No globular cluster progenitors in Milky Way satellite galaxies
Pierre Boldrini, Jo Bovy

TL;DR
This study uses orbit integrations and a new binding criterion to investigate the origins of Milky Way globular clusters, finding no clear associations with classical dwarf satellites, implying they may have come from disrupted galaxies or had dark matter halos.
Contribution
The paper introduces a novel orbit-based method and binding criterion to assess globular cluster associations with satellite galaxies, providing new insights into their origins.
Findings
No clear associations between globular clusters and classical dwarf galaxies.
Globular clusters likely originated from disrupted satellites or had dark matter halos.

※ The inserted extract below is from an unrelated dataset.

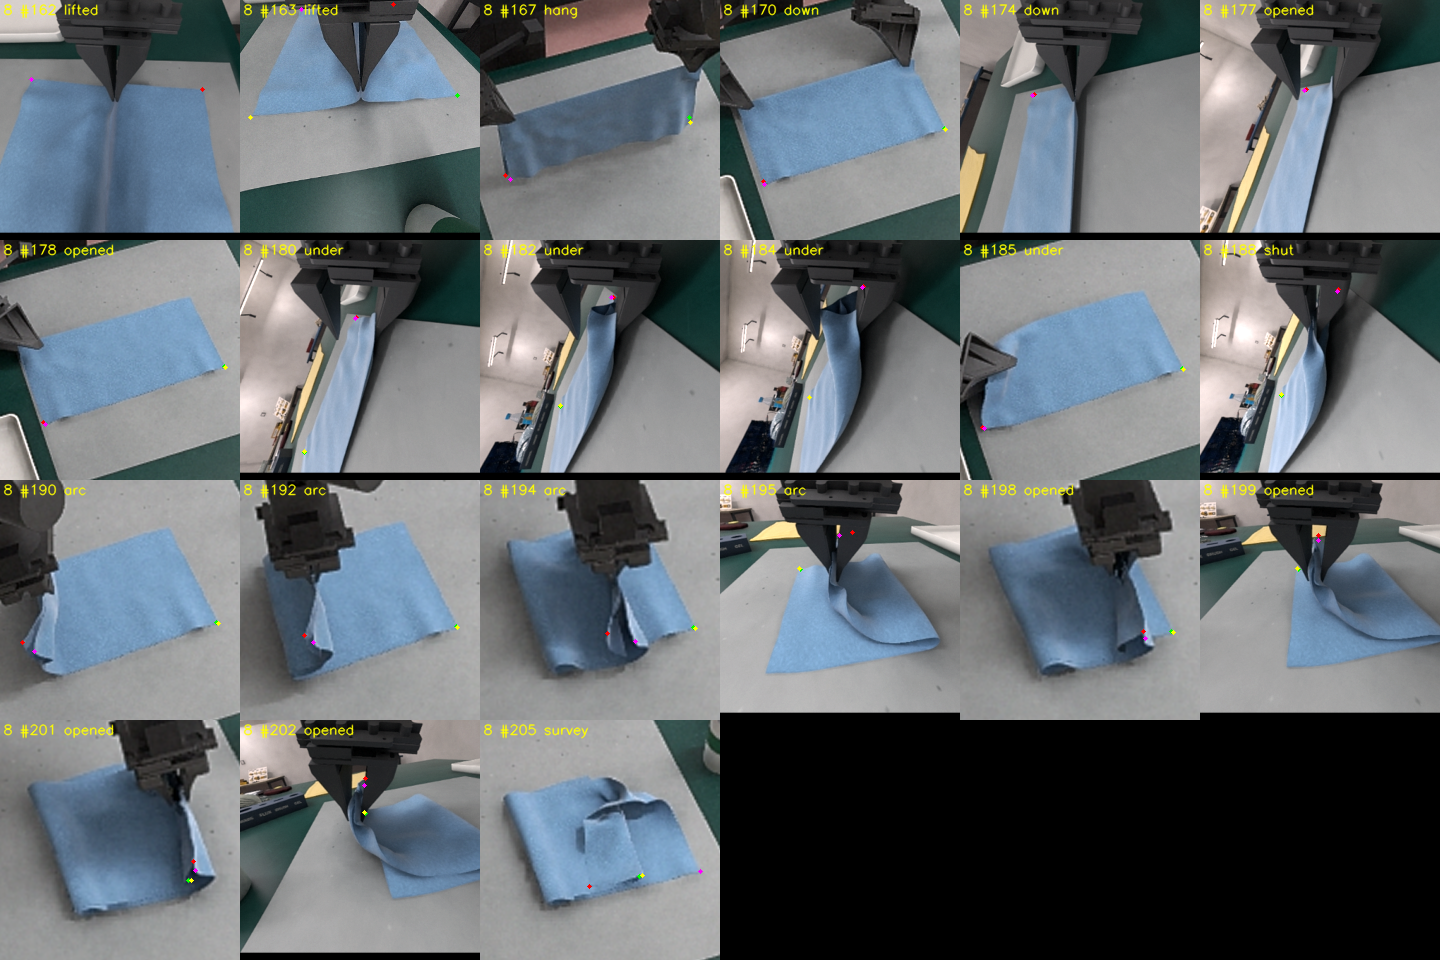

The method successfully recovers known associations like Sagittarius dwarf.
Abstract
In order to find the possible progenitors of Milky Way globular clusters, we perform orbit integrations to track the orbits of 170 Galactic globular clusters and the eleven classical Milky Way satellite galaxies backwards in time for 11 Gyr in a Milky-Way-plus-satellites potential including the response of the MW to the infall of the Large Magellanic Cloud and the effect of dynamical friction on the satellites. To evaluate possible past associations, we devise a globular-cluster--satellite binding criterion based on the satellite's tidal radius and escape velocity and we test it on globular clusters associated with the Sagittarius dwarf and on dwarf galaxies associated with the Large Magellanic Cloud. For these, we successfully recover the dynamical associations highlighted by previous studies and we derive their time of accretion by the Galaxy by using Gaia EDR3 data. Assuming that…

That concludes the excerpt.